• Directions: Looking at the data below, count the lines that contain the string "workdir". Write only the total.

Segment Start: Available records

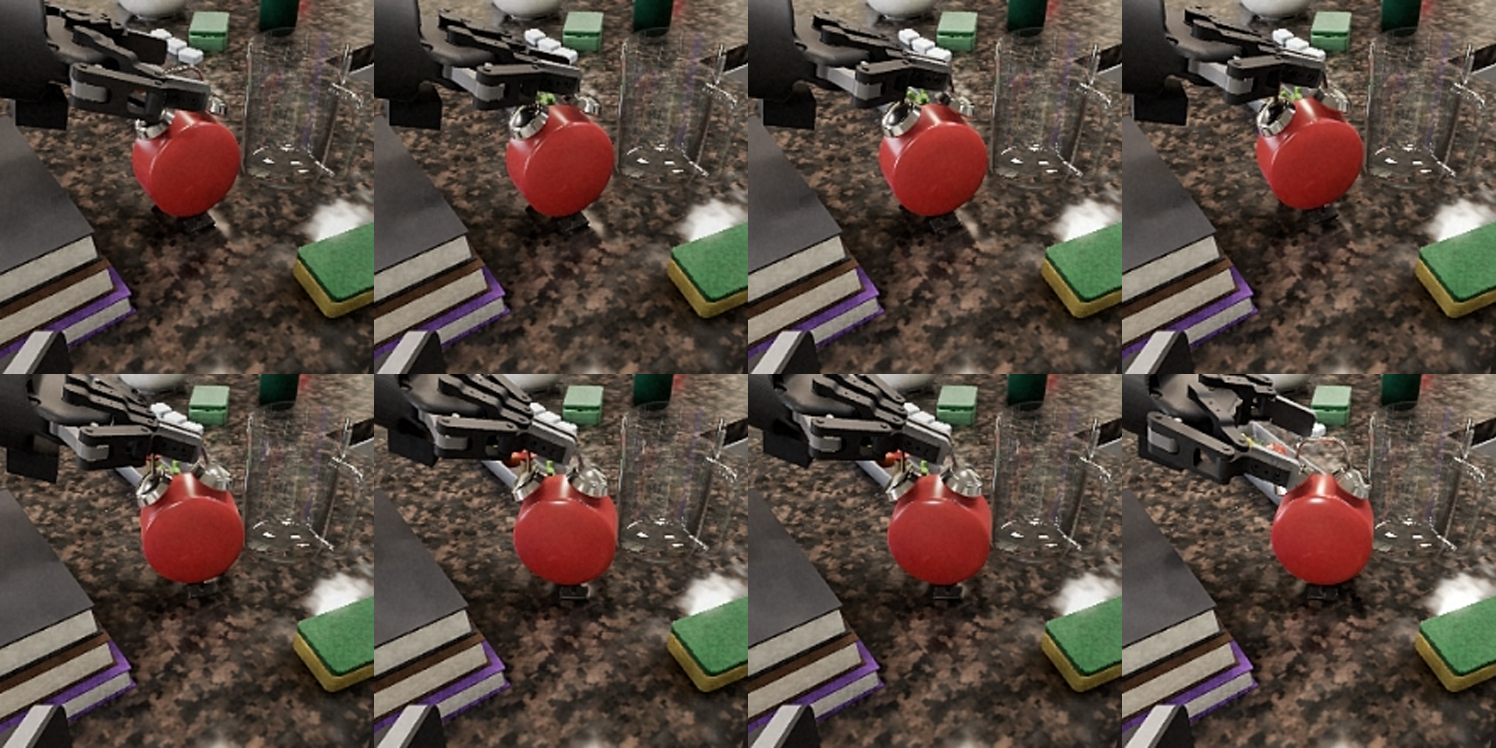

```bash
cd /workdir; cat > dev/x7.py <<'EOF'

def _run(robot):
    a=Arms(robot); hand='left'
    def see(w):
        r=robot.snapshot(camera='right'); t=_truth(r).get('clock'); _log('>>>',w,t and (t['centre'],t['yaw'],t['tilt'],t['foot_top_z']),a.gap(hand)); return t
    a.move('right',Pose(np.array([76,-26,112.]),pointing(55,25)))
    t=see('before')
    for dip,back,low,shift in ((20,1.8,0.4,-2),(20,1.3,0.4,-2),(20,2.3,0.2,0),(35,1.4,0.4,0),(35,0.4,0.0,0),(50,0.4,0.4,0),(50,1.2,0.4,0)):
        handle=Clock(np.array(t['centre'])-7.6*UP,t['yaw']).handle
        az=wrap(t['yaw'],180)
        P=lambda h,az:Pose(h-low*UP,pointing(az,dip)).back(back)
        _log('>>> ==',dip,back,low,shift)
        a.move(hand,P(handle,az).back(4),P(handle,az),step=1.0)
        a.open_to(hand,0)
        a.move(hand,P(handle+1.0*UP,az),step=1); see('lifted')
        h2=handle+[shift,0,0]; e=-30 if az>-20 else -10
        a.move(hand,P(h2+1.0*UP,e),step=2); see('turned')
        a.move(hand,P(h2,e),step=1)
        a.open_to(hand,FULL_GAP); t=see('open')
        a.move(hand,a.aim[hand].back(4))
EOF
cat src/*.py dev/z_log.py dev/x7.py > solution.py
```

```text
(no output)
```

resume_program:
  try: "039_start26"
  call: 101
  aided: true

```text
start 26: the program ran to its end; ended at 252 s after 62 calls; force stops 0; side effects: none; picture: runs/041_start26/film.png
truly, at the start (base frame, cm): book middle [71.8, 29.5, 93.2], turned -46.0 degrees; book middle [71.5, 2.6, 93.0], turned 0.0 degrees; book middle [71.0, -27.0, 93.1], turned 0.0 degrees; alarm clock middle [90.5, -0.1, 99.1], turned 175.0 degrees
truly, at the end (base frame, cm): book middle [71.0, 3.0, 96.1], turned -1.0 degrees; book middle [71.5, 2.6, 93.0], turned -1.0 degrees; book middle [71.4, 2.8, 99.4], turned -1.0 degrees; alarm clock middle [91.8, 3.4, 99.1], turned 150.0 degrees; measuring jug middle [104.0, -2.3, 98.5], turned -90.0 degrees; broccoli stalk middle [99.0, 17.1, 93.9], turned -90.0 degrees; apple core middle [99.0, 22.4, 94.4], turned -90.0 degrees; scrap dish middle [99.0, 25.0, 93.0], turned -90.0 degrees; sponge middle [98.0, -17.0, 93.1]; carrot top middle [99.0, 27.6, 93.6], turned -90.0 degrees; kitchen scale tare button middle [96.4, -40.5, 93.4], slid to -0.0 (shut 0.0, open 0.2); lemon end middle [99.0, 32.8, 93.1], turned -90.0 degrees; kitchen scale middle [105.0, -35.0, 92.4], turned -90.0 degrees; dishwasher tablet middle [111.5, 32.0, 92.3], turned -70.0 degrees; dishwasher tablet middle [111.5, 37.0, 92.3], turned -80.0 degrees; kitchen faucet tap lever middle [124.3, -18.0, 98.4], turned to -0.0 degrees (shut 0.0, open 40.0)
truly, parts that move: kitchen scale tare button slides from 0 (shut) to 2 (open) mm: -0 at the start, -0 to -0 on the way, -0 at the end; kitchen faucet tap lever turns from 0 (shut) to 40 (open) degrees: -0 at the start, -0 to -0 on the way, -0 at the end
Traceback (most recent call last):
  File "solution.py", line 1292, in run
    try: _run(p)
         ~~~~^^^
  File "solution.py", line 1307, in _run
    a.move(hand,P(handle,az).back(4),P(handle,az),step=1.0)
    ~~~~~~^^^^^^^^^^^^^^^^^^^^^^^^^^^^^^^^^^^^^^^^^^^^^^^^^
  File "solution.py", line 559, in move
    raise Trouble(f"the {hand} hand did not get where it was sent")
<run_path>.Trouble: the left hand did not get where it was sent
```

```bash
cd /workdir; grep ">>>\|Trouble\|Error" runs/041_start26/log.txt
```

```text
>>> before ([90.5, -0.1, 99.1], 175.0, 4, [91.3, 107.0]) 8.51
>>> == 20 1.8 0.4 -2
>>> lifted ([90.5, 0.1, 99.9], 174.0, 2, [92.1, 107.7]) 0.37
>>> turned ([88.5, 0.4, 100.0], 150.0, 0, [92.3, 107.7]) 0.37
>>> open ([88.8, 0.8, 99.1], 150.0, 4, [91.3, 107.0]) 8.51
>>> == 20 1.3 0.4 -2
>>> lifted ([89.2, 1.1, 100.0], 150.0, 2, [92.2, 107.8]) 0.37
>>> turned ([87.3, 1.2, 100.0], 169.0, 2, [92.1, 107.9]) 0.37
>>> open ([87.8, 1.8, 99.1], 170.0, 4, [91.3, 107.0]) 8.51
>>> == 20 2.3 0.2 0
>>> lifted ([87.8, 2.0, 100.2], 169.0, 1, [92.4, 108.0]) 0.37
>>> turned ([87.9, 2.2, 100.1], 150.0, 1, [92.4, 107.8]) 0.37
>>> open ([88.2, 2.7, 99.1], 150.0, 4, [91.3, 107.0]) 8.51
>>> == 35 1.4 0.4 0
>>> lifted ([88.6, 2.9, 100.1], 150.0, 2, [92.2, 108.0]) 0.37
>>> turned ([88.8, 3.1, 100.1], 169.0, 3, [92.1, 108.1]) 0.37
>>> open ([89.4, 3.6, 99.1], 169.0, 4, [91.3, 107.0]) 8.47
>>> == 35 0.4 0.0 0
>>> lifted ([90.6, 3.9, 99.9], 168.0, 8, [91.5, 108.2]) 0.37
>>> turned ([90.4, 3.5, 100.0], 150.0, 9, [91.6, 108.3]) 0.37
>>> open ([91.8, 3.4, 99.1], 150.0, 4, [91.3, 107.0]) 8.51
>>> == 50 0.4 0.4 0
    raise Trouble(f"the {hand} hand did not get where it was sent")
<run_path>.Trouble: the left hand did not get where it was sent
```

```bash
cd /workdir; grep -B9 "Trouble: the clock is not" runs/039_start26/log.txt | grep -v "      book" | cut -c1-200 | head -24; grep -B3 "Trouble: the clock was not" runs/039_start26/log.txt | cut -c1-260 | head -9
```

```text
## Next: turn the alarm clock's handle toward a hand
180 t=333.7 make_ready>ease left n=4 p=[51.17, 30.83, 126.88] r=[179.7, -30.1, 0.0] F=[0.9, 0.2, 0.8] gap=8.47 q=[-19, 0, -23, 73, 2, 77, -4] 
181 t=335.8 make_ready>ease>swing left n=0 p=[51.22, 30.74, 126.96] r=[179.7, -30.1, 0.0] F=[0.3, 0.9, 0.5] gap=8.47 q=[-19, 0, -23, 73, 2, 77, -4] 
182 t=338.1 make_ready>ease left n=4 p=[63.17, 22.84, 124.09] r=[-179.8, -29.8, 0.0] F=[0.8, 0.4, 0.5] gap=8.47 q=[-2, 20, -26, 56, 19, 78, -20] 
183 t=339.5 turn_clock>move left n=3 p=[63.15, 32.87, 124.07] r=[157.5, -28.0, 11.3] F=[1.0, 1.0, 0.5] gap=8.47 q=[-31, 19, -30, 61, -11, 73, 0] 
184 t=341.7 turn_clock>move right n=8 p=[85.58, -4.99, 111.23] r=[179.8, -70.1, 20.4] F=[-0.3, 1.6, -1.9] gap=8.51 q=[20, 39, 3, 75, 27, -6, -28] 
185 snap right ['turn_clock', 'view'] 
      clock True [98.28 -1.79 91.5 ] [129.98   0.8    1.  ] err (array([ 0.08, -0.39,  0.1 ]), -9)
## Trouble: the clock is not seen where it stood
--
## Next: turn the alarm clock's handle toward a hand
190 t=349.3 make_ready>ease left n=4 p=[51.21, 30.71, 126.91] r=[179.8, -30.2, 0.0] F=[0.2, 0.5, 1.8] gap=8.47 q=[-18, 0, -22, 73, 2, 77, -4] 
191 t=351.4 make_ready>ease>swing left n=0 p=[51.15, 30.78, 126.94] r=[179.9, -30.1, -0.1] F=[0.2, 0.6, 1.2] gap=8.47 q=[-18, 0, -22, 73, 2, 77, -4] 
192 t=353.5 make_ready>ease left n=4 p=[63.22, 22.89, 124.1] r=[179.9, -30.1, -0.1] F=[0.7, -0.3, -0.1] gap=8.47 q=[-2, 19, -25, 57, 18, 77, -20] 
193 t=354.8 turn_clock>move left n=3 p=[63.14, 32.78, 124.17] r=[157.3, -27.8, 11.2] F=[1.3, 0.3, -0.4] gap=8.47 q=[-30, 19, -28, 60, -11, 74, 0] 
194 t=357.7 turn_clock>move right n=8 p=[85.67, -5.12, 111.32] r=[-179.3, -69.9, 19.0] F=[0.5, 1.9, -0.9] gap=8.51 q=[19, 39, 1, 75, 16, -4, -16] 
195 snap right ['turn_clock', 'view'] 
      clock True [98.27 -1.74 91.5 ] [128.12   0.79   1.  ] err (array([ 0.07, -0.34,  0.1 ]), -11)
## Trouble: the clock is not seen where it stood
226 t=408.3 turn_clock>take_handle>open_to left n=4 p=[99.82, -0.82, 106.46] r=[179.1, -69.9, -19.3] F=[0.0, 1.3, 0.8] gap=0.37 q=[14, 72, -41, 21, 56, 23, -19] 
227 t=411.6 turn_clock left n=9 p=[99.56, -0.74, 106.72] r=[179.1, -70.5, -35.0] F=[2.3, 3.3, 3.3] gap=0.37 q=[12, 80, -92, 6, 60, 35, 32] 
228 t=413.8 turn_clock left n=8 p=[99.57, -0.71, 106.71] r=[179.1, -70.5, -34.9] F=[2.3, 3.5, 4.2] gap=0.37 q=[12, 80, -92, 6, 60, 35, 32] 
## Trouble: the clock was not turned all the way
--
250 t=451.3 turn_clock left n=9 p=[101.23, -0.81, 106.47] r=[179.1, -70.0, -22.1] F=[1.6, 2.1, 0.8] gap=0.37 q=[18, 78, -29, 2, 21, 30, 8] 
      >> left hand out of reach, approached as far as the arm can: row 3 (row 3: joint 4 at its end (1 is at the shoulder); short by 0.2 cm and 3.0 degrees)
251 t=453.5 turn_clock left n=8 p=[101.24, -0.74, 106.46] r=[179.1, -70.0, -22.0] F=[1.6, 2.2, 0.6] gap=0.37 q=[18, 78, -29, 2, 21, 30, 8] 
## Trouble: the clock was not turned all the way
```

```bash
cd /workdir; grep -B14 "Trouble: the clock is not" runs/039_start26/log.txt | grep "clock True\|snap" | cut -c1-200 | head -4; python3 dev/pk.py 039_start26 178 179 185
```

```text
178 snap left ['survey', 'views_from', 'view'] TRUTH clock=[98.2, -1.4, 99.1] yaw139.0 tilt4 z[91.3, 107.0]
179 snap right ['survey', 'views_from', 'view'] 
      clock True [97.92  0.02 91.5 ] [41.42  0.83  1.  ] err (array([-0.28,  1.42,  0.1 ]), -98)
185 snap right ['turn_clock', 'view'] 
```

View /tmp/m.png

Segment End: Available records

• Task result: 4